The new partnership with uBiome opens the door to understanding a broader range of eating disorders across a broader population. What little work that has been done on eating disorders and the microbiome has focused on anorexia, and there’s good reason to believe that other disorders also affect—and are affected by—the trillions of microbes living on the body. The uBiome study is open to pretty much anyone in the world.

Interested participants can go to the uBiome website, where they will fill out a brief screening questionnaire. If they fulfill enough of the study criteria, uBiome will mail them a kit that they will send back with a stool sample inside (yes, you’re collecting bits of your own poo. But, you know, for science!). The folks at uBiome will conduct the microbiome sequencing, while UNC will handle the data analysis. Participants will also fill out a more detailed, study-specific questionnaire.

So far, Bulik says, everyone has been enthusiastic about participating. “No one has turned us down. It’s much easier to get people to donate poo—something you normally flush down the toilet—than to donate blood,” she said.

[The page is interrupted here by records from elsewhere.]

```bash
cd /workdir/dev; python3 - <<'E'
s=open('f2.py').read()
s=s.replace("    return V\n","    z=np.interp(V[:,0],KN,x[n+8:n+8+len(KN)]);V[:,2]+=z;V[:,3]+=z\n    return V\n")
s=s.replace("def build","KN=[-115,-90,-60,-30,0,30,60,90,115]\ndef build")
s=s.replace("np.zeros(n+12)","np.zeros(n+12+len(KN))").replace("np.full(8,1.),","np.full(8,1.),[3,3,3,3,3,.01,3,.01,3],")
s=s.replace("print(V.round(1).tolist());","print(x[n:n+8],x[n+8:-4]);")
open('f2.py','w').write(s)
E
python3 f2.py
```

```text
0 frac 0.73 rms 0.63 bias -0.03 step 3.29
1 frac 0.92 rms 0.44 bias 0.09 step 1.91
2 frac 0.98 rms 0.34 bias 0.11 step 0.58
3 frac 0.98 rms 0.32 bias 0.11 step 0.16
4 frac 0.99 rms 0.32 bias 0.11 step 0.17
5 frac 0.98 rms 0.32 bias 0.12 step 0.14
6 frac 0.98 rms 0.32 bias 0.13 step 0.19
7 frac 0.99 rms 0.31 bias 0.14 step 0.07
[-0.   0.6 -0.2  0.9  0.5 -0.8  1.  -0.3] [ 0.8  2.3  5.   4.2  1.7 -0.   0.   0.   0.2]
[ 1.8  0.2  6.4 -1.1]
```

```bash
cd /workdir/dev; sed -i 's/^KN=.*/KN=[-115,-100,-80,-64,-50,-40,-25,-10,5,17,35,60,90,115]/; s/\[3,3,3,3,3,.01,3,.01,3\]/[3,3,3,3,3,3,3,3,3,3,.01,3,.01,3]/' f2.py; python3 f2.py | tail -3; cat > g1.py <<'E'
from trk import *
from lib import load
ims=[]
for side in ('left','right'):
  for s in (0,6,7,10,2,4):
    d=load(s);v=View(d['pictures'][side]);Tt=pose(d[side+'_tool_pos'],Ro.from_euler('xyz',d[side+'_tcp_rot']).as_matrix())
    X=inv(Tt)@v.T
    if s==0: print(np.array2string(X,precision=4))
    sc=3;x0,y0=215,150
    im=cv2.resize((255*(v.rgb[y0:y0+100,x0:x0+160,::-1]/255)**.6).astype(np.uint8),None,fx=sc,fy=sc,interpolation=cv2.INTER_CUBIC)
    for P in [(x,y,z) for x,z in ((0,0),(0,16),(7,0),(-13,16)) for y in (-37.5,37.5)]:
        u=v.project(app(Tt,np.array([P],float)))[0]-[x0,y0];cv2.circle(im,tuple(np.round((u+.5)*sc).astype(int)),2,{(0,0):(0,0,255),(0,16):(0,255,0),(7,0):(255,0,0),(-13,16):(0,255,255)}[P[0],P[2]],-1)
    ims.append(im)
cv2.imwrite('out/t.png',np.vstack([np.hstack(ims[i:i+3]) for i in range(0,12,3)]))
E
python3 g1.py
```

“This crowd-sourced eating disorder study is the first of its kind and we couldn't be happier to partner with such an innovative team at UNC.  We hope this research will spark more efforts and hopefully do a lot of good for this community,” Kadoch says.

It’s unlikely that these studies will tell us everything we need to know about the microbiome as it relates to eating disorders, but it’s a start. And beyond understanding the biology of eating disorders, this microbiome research may do something more immediate and practical for sufferers: make the process of renourishment less painful.

“No one really knows what makes refeeding so uncomfortable. Maybe we can harness the bugs through a targeted probiotic supplement to make the process easier to people can focus more on getting well,” Bulik says.